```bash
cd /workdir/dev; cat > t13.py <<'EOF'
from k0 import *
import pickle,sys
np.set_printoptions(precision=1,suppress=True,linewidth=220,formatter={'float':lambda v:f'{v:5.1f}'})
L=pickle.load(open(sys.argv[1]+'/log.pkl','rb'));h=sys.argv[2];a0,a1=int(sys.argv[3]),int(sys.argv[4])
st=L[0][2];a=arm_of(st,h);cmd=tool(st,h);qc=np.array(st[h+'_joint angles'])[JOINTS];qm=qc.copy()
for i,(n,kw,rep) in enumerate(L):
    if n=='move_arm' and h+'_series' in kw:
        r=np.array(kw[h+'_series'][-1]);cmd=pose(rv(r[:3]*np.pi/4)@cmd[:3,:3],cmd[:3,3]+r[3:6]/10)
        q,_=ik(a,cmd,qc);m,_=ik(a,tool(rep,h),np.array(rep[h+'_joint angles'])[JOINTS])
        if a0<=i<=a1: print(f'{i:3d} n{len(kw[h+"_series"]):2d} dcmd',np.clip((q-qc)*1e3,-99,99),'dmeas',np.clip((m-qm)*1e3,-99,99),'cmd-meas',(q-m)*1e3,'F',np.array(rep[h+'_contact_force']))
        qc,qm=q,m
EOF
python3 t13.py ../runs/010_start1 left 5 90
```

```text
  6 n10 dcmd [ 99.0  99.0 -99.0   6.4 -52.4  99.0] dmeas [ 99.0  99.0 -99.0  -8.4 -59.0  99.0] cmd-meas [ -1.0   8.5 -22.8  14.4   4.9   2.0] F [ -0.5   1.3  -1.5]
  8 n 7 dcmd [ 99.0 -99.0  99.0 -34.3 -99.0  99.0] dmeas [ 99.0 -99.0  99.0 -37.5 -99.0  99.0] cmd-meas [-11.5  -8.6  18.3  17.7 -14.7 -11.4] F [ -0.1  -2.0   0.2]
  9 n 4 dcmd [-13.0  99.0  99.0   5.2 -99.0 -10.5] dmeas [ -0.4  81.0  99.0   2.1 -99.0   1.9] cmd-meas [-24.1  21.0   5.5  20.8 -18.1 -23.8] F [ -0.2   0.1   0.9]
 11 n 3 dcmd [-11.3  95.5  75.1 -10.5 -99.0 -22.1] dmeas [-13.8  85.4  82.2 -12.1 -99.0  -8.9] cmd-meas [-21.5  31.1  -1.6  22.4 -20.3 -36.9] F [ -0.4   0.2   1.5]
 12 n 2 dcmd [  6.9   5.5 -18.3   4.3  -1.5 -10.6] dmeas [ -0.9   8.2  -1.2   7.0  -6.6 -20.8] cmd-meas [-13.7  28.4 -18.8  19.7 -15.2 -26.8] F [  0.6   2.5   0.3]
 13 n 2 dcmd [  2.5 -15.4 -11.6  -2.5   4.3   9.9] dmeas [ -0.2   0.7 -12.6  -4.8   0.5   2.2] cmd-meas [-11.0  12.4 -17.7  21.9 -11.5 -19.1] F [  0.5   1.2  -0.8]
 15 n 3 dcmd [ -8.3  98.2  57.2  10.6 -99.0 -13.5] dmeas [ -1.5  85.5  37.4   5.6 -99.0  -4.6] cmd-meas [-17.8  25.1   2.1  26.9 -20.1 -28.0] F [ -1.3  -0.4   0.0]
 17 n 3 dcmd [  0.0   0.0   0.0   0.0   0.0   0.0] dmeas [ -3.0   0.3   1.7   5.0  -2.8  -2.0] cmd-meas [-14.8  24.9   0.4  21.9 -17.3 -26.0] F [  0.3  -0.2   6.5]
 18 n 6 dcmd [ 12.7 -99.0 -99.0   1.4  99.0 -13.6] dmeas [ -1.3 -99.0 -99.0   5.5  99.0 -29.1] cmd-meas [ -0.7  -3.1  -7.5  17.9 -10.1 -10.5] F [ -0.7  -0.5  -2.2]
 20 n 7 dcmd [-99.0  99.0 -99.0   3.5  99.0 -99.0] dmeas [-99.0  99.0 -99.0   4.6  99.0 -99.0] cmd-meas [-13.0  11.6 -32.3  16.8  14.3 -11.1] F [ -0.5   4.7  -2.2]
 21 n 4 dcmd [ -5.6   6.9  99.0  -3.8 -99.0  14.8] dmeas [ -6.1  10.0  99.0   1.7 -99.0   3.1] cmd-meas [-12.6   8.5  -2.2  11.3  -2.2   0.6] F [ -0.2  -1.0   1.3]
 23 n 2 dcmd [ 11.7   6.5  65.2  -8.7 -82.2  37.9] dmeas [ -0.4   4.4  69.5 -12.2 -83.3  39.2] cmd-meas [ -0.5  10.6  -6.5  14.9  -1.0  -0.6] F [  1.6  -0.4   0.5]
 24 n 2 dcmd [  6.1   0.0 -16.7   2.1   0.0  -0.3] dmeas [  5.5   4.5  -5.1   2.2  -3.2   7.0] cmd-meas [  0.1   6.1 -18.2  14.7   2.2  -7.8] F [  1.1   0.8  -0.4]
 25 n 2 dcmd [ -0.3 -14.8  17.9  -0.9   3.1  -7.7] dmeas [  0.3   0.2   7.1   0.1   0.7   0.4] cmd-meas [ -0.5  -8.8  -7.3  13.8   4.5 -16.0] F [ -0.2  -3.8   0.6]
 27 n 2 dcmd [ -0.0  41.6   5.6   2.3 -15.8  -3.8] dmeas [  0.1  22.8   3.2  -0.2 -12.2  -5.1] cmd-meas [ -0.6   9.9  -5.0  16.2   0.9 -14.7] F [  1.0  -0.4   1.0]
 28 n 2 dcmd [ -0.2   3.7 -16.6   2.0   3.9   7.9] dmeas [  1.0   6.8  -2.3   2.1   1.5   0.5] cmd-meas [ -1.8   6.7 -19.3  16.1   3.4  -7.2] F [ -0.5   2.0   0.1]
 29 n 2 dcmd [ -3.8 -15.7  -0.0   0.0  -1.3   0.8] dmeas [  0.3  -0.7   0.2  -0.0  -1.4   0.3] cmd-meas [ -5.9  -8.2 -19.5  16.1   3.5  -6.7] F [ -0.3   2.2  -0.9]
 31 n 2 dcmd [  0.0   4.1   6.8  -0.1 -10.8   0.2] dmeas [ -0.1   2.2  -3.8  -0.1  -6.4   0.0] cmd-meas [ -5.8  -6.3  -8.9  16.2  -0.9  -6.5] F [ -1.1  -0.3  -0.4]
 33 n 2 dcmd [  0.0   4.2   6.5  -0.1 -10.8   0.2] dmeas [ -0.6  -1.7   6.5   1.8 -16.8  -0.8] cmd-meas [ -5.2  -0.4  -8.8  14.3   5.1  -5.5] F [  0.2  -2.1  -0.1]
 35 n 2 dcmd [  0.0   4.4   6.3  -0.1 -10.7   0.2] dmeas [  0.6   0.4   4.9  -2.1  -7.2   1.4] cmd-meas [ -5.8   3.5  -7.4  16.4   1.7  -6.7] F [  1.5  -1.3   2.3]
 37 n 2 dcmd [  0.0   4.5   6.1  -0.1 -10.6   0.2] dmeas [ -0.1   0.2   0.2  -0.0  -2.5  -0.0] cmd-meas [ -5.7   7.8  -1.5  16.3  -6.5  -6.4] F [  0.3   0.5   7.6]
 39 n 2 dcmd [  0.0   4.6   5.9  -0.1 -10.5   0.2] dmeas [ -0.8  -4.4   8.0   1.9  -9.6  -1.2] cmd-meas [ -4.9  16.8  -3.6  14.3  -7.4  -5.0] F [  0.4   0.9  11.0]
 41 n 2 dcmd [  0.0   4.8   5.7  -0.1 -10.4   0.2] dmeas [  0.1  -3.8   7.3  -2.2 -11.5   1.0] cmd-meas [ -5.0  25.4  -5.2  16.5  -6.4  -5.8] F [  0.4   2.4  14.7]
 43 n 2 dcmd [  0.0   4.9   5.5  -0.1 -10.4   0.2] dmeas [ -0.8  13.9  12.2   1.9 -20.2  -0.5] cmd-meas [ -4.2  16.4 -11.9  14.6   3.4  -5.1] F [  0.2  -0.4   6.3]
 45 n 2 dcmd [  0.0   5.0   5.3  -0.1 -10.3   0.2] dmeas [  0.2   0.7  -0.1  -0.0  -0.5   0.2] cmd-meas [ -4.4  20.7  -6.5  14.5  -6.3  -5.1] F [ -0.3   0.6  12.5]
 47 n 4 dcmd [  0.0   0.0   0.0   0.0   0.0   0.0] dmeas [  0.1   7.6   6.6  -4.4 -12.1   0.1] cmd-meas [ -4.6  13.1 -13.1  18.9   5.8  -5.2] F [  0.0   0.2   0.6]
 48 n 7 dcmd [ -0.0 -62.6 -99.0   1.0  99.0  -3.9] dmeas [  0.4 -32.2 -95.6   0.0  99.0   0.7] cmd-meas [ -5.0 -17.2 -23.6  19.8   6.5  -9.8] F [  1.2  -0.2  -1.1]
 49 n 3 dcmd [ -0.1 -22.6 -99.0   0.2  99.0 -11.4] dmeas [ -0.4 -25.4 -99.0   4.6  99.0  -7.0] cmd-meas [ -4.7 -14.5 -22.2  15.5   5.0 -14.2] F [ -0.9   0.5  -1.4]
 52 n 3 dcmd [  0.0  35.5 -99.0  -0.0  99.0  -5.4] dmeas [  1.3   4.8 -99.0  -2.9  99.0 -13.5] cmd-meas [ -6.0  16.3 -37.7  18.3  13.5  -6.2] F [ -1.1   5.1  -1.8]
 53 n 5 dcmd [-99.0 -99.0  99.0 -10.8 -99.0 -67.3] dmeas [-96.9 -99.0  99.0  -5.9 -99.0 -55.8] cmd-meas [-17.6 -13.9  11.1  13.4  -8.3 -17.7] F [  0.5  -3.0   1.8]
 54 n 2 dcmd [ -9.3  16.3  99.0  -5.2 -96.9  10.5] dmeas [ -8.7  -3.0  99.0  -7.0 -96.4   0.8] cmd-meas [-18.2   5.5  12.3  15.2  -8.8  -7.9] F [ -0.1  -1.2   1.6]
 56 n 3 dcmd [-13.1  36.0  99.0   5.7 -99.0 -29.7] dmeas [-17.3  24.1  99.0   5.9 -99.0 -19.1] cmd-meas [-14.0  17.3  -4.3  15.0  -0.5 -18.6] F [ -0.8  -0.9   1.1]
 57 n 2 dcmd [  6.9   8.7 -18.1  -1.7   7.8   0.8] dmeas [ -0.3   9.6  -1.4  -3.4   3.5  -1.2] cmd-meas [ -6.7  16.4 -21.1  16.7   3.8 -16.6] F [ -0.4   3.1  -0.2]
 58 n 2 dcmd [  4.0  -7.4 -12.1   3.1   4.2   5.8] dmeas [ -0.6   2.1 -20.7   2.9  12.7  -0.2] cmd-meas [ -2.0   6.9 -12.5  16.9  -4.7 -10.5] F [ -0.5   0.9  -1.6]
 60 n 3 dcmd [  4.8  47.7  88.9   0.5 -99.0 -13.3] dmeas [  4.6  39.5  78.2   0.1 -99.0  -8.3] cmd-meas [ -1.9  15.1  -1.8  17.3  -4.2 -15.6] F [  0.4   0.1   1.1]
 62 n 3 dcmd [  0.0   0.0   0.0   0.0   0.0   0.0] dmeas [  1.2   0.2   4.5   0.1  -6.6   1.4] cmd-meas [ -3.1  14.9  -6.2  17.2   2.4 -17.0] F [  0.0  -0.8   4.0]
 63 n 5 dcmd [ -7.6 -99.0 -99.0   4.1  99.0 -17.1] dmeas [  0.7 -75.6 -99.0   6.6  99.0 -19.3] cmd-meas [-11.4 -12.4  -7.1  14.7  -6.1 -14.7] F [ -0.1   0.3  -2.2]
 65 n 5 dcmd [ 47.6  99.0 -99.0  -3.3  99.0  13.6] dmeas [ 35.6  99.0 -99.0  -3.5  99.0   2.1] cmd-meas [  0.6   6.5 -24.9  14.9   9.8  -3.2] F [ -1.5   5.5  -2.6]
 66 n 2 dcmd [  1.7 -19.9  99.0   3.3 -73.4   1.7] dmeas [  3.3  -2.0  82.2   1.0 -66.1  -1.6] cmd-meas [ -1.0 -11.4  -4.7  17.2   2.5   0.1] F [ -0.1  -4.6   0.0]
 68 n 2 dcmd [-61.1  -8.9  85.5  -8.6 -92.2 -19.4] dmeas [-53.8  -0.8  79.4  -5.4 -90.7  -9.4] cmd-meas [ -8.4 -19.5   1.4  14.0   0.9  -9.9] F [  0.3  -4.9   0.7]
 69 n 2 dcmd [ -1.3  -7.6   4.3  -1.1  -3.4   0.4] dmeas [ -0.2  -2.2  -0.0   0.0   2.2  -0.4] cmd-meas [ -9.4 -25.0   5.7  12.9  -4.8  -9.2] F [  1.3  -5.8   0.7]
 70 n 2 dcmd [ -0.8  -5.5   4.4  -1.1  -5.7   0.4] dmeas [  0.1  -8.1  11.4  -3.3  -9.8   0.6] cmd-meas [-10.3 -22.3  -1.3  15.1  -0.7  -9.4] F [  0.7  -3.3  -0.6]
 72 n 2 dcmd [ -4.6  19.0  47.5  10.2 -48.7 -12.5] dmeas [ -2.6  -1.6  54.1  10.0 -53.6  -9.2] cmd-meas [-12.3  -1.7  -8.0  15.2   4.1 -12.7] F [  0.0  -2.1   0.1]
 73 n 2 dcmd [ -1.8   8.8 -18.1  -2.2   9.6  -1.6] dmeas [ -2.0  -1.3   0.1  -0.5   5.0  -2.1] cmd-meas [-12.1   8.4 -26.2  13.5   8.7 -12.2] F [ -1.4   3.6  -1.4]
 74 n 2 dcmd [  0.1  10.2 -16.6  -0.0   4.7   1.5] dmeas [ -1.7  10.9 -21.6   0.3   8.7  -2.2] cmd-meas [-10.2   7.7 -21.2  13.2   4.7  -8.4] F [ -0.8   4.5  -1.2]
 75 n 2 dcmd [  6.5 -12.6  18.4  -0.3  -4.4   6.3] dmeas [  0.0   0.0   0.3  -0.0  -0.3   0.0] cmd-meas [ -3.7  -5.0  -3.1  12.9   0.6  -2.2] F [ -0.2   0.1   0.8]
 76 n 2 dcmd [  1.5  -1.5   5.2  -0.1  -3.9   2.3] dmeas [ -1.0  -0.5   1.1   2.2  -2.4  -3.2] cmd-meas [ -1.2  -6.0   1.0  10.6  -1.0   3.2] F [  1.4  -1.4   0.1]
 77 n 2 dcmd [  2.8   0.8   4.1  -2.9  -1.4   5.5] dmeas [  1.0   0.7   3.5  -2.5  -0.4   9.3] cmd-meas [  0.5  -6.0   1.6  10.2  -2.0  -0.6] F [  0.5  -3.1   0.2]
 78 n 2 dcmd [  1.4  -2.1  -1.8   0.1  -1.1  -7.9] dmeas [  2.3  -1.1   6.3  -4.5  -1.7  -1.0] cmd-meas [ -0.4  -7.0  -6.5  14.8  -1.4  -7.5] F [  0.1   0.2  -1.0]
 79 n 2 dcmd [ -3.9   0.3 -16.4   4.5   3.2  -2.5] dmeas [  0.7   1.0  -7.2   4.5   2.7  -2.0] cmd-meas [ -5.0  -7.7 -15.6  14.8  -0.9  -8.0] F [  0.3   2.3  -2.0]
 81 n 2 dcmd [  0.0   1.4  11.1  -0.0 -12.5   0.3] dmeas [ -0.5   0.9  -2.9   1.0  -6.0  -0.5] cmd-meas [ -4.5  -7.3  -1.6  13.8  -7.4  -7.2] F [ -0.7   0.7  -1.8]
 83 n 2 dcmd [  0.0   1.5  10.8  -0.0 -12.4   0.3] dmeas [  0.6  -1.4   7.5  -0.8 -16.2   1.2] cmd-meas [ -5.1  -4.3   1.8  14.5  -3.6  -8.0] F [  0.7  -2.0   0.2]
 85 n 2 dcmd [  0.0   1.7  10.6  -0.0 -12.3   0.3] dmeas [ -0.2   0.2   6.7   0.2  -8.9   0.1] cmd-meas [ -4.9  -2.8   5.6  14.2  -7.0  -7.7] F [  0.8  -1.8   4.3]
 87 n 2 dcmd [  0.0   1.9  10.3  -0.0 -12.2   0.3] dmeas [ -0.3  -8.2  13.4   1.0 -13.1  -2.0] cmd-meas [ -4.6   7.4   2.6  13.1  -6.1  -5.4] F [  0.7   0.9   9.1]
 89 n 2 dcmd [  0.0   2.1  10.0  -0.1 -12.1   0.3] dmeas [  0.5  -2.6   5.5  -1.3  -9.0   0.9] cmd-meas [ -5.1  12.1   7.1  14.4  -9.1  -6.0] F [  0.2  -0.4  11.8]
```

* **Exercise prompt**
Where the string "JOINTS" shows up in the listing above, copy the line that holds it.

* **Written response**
st=L[0][2];a=arm_of(st,h);cmd=tool(st,h);qc=np.array(st[h+'_joint angles'])[JOINTS];qm=qc.copy()
        q,_=ik(a,cmd,qc);m,_=ik(a,tool(rep,h),np.array(rep[h+'_joint angles'])[JOINTS])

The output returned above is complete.